Can A Heathen Have A Favorite Christmas Song?

You bet your ass he can! I didn’t think a Christmas song could evoke positive sentimental feelings in me until I heard the Pogue’s “Fairytale of New York” a few years ago. Drunk tanks, failed dreams, arguments with my girlfriend, these things are human things, things I relate to. They remind me I am alive. I lived, and loved, and mattered. I made people angry, happy and sad sometimes, as they did me. It’s the process of living this song reminds me of, of being a part of existence with everyone else here. Right now. The first version of the song I’ve included here is with Alan Doyle, Samantha Barks, and Russell Crowe and was performed a few years ago in New York. The embedded video is a solo version of it performed by an Irish folk singer named Christy Moore. The more I hear this song, the more I love it. https://www.youtube.com/watch?v=LoVHclTIJjQ&list=FLoQATGhmPVfXvAGUtCHaVwg&index=13

Humming House Makes My Kinda Music

These guys liked one of my posts on folk music, so I checked out their blog and started following it, and them. This is my kinda music! The over all sound the group makes is superb, and the vocalist is outstanding. I really love her rendition of the Patsy Cline cover she sings in the video. Check ’em out.

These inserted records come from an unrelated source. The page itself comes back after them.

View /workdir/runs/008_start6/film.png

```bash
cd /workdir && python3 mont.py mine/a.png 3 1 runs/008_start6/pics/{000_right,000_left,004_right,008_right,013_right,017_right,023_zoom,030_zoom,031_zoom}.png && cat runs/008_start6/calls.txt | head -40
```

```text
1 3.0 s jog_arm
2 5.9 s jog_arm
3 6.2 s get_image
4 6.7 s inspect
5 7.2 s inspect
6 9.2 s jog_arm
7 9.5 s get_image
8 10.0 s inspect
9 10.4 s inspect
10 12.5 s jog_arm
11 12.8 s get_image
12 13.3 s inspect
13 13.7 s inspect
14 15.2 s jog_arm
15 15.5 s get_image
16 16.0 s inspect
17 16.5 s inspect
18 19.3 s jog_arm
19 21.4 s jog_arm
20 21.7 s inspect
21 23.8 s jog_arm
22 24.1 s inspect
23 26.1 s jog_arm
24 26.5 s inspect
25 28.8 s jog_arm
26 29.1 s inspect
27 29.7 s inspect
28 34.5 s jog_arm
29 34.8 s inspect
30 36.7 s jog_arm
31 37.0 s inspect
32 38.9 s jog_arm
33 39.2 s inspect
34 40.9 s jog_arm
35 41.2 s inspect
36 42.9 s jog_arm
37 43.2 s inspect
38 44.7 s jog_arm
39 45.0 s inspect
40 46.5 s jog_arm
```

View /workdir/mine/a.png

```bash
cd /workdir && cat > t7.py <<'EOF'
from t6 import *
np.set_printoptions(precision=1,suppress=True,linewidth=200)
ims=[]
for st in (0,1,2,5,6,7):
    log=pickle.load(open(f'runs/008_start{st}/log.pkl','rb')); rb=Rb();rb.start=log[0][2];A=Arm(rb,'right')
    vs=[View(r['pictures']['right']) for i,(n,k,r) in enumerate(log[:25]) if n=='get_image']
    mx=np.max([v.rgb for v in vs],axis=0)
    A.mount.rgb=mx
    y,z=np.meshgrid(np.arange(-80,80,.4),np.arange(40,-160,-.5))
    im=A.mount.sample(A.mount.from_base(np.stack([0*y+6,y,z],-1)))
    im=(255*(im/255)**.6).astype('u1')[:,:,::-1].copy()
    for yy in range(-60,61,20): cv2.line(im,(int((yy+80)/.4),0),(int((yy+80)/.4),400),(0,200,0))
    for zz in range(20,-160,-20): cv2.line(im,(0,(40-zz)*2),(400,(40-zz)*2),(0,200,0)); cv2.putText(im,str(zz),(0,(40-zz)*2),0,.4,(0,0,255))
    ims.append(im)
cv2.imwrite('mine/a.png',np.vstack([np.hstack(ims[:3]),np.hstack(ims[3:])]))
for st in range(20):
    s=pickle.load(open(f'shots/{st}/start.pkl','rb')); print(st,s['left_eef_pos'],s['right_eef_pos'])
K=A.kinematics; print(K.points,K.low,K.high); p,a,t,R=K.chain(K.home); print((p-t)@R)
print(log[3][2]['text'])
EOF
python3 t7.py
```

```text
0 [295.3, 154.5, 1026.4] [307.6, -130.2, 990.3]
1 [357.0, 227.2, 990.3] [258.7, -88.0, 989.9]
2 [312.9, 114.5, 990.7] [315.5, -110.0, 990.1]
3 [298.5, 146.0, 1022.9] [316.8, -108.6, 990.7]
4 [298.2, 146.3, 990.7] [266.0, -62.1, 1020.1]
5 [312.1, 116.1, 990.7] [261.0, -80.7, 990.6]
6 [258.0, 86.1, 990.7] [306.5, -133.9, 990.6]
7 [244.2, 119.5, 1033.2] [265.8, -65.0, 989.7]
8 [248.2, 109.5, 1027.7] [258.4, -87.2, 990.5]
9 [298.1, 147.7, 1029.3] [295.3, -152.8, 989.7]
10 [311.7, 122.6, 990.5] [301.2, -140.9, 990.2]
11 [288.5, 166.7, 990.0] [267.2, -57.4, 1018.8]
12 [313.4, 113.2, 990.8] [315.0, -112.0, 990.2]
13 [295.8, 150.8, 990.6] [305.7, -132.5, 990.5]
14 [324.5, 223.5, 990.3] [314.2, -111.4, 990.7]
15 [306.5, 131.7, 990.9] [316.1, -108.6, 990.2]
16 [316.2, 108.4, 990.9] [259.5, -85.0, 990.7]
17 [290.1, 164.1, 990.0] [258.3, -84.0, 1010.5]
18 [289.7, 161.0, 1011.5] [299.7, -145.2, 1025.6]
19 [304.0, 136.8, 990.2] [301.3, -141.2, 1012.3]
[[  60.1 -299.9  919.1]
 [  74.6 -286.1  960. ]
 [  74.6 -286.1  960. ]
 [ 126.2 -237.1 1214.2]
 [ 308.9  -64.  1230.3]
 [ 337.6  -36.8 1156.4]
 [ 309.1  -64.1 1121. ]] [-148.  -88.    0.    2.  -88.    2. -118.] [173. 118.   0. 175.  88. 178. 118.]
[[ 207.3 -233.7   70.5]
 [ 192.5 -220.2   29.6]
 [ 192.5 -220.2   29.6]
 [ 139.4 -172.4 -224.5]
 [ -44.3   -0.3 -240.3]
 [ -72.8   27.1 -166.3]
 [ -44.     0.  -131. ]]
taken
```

Murder Ballads – Folk Music For Halloween

Before horror films or even scary novels existed to frighten us and warn us not to wander alone into the dark woods, folk songs were being sung that did the same thing. Such songs were sung to children as a way to warn them of dangerous people and to illustrate for them what happens to people who do bad things. These songs express the deep fascination we have with the dark and ugly side of humanity.  In songs known as “Murder Ballads”, things like infanticide, incest, and hanging are often the subjects. I’ve included two such songs below. The first is called, “Weile, Weile (The River Saile).” It’s performed by Jesse Ferguson, a Canadian folk singer and You Tuber from whom I’ve learned dozens of songs from Newfoundland, Ireland, and Scotland.  The second song is called “The Well Below The Valley” and I find it hauntingly beautiful and really fucked up at the same time. Listen carefully to the lyrics so you get the whole picture of what the song’s about.

Molly Malone And Why I Love Folk Songs

Singing and learning about folk songs are two of my favorite joys in life. Folk songs are the poems of the people, and they belong to us all. They are about us. Our day-to-day lives and all the happy and sad shit that happens to us each day we are here.Traditionally, folk songs were passed on from one group of people to another orally and not written down til decades or even centuries later. There are really no”correct”versions for most of them because of this. The melodies to some go back centuries and are fairly consistent, but people have added and changed the lyrics to many, many times over the years, sometimes so much so the whole meaning of the song has changed from what it once was. Woody Guthrie wrote “This Land Is Your Land” during the Great Depression era as a response to Irving Berlin after he wrote “God Bless America”.  It is an angry song and it has the rhetorical message that America SHOULD be for you AND me, but actually isn’t. Few people sing the whole song as Guthrie wrote it, so it often surprises people when they learn this about it. It did me, anyway.

One of my favorite folk songs is the Irish tune, “Molly Malone.” I do a kick-ass version of this “unofficial” anthem of Dublin myself, if I must say. It is about a fictional fish monger/working girl named Molly Malone who sells cockles and mussels by day but, though the lyrics don’t mention this, is a beautiful, desired “working gal” by night. She gets sick and dies young and that’s it for her. Fucking awesome song.When I first heard it in a Dublin pub years ago I knew it was one I had to sing. Though she wasn’t a real person , a cool statue of her, and her hot cleavage, stands proudly in Dublin for all to see. Also, the 13th of June, I think, is Molly Malone day there and an official holiday. Dublin takes a day off to celebrate for a women who never existed because THAT’S how much they love the song about her. In reality, I tend to think an 18th century fish monger would smell so much like dead fish by the time night came, any night-time frolicking for pay would be a profitless under taking.  The Newfoundland group, “Great Big Sea” with Alan Doyle does this song well. Alan Doyle and Russell Crowe do a version of this I like too, which I’ve put below. Sinead O’Connor does a beautiful version and I’ve included that as well. Any way, I’ll write more on folk songs in future posts.